Я возвращаюсь на совет. Должно быть, договаривались о дежурстве — перед ними разложенный график. Румл обсуждает с Ружичкой какого-то больного из Роуднице. Молодой человек, получивший тяжелую травму таза и при этом повреждение седалищного нерва. Не согласится ли доцент произвести ревизию?

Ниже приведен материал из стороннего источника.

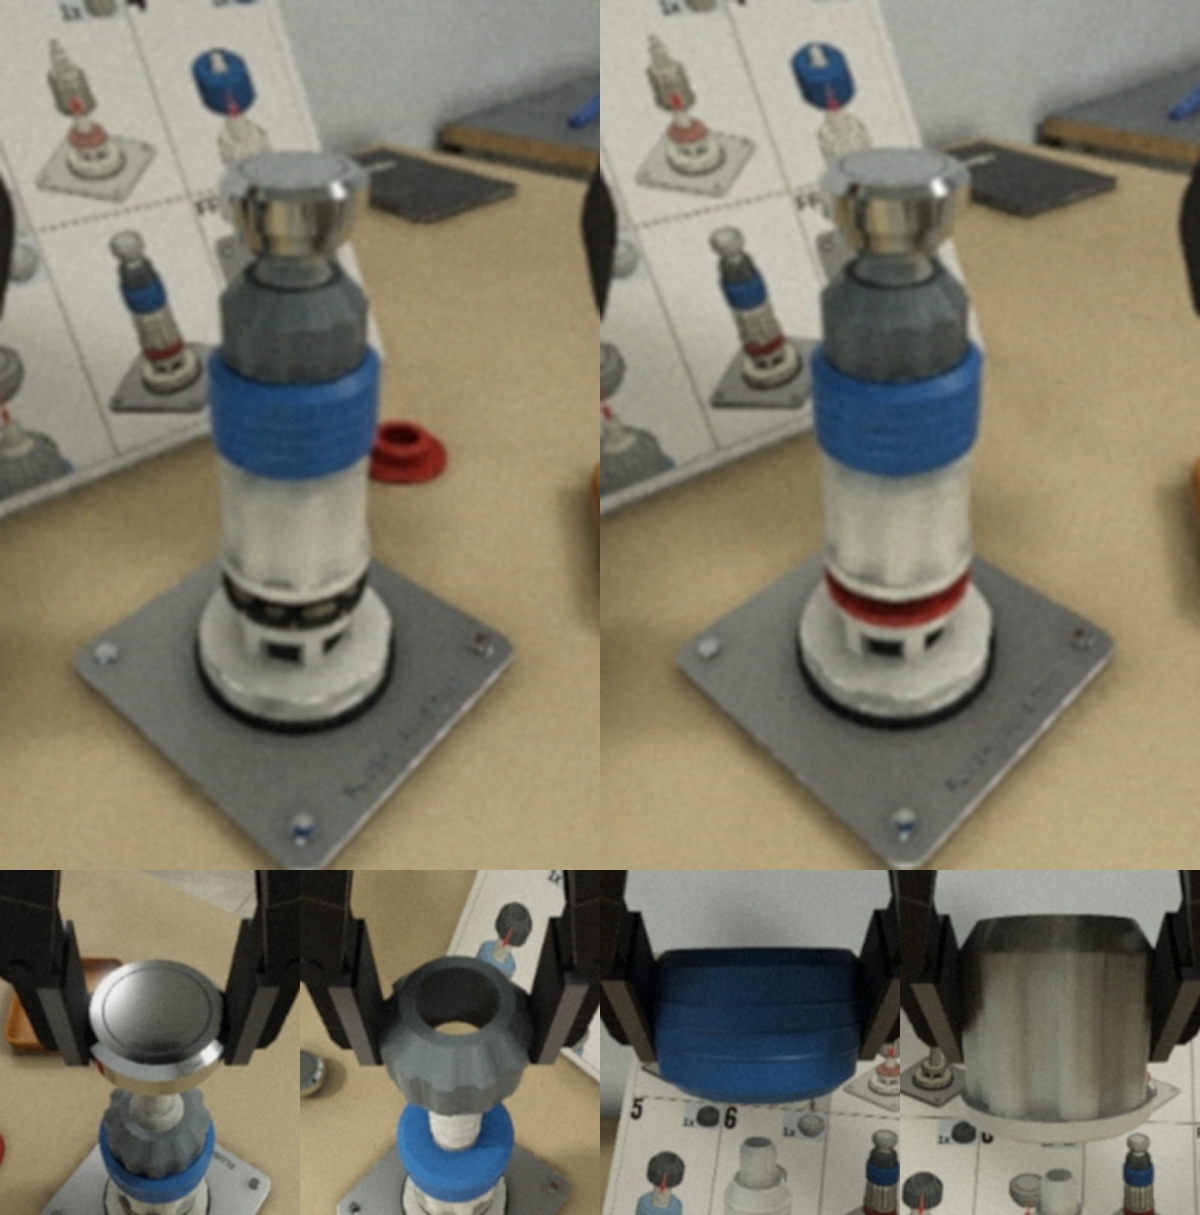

Я сажусь рядом. Делаю Румлу знак не прерываться и докончить обсуждение расписания. Могу теперь минутку беспрепятственно подумать о том, что узнал. В последнее время у меня бывал скептический настрой. У врачей моих нет настоящих условий для работы. Больные, уходя от нас, нередко говорят, что мы заслуживаем статуса крупной специализированной лечебницы с новейшей аппаратурой. Мы удовольствовались бы даже дополнительной площадью и штатами. Сколько раз я это во всех инстанциях тщетно пытался доказать. Говорил себе, что я плохой начальник, раз ничего не могу добиться. Всегда я слышал ту же отговорку: другие больницы в худшем положении — пока ничего нельзя сделать, придется годик-другой потерпеть.